1. Conservative management
Where the residual esotropia is small and there is a risk of surgical overcorrection, or where the patient is unfit or unwilling to have surgery, prisms can be incorporated into their glasses to provide more permanent symptom relief. Where the deviation is too large for prismatic correction to be effective, permanent occlusion may be the only option for those unfit or unwilling to have surgery.
The procedure chosen will depend upon the degree to which any function remains in the affected lateral rectus. Where there is complete paralysis, the preferred option is to perform vertical muscle transposition procedures such as Jensen's, Hummelheim's or whole muscle transposition, with the aim of using the functioning inferior and superior recti to gain some degree of abduction.
, . An alternative, and less satisfactory, approach is to operate on both the lateral and medial rectii of the affected eye, with the aim of stabilising it at the midline, thus giving single vision straight ahead but diplopia on both left and right gaze. This procedure is rarely used, but might be appropriate for those with total paralysis who, because of other health problems, are at increased risk of the anterior segment ischaemia associated with complex multi-muscle transposition procedures.

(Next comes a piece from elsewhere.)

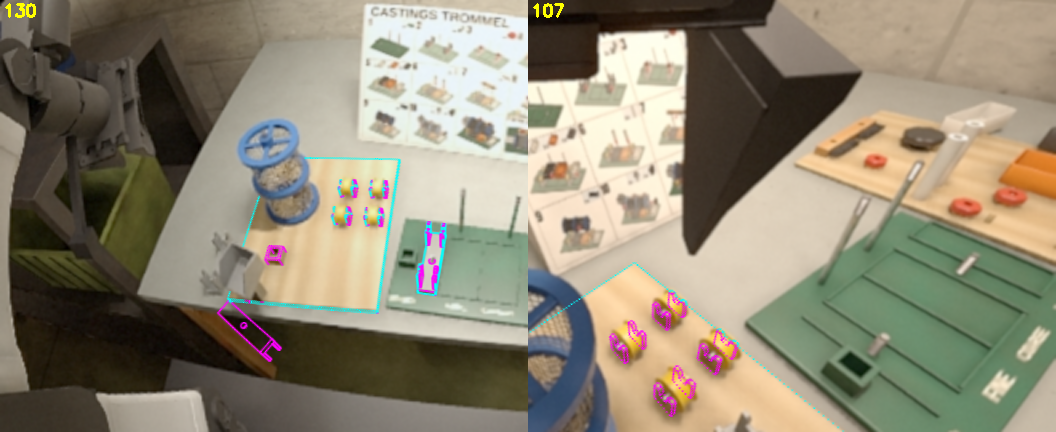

Where some function remains in the affected eye, the preferred procedure depends upon the degree of development of muscle sequlae. In a sixth nerve palsy one would expect that, over the 9 to 12 month observation period, most patients would show the following pattern of changes to their ocular muscle actions: firstly, an overaction of the medial rectus of the affected eye, then an overaction of the medial rectus of the contraletral eye and, finally, an underaction of the lateral rectus of the unaffected eye - something known as an inhibitional palsy. These changes serve to reduce the variation in the misalignment of the two eyes in different gaze positions (incomitance). Where this process has fully developed, the preferred option is a simple recession, or weakening, of the medial rectus of the affected eye, combined with a resection, or strengthening, of the lateral rectus of the same eye. However, where the inhibitional palsy of the contralateral lateral rectus has not developed, there will still be gross incomitance, with the disparity between the eye positions being markedly greater in the field of action of the affected muscle. In such cases recession of the medial rectus of the affected eye is accompanied by recession and/or fadenisation of the contraleral medial rectus.
The same approaches are adopted bilaterally where both eyes have been affected.